Essentially they are saying that if you have a good LR using Adam optimizer at Batch Size
X and want to go to Batch Size
Y, you should multiply the LR by ratio of
(square root Y):(square root X)
This is still pretty useful to know even if it doesn't give an absolute value of learning rate
Using the default FaceSwap value of 5e-5 which I believe is intended for use at BS=16, this gives us:
|Batch Size||Learning Rate (e-5)|
Actually, theoretically the initial 5e-5 learning rate came from a batchsize of 64.
However, it's a little less clear cut than that, as back then the model would feed the A side and the B side consecutively (so there would only ever be 64 faces in the model at one time).
Now we have a batchsize of 16, but both sides are fed at the same time, meaning that there are 32 faces in the model at one time.
Regardless, the overarching calculation for adjusting learning rate is good.
My word is final
Wow! Thanks for breaking that down for me!

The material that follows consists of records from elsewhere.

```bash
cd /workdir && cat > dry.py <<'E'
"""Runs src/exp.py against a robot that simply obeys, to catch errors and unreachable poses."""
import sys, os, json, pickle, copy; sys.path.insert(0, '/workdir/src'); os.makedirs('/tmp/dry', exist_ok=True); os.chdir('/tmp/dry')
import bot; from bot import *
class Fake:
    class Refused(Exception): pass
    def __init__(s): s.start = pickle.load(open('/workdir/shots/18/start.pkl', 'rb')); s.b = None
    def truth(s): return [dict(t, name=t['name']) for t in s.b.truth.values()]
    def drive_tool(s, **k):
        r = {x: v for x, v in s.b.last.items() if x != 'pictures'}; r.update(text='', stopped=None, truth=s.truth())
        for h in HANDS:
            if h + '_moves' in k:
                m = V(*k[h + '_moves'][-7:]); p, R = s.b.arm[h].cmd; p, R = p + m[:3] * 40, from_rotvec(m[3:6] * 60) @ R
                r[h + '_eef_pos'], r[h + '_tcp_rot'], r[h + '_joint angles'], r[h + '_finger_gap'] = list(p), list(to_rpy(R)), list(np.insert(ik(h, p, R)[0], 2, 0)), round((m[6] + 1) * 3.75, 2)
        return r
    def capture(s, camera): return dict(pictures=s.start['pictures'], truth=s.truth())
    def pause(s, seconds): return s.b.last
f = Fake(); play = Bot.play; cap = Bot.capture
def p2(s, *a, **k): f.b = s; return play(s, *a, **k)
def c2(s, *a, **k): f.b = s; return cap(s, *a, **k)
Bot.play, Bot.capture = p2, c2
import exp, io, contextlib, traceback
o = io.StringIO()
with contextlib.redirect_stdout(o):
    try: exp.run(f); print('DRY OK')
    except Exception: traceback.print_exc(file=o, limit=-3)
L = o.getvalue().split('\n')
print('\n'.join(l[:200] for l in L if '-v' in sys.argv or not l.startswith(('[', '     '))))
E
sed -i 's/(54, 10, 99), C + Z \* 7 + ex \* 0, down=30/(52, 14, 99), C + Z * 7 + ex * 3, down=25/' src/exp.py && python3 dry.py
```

Good stuff!
So to be clear, based on your calculations and table, my learning rate for a batch size of one would be, 1.25e-5, right?
The really important and subtle part is if you have a good LR for a given model.
What makes an LR good depends on a ton of things, including model structure, model size, loss function, and so on. In the context of this thread, we are dealing with running huge models that can only run at BS=1 or 2, so we can't confirm that 5e-5 at BS=16 is actually a good learning rate.
If you have a model that is running really well at a given LR/BS on a single beefy device and you want to run it in parallel on many smaller devices then you have to scale the batch size down - this gives a guideline of how you do should go about scaling LR correspondingly.
However if you change anything other than the batch size - e.g. changing loss config - then you have (probably) affected the optimal learning rate in a different way. If the changes aside from the batch size are small, then the square root scaling is probably a good general ballpark of where the optimal LR is at this new batch size.
In all cases this shouldn't be interpreted as anything more than an estimate.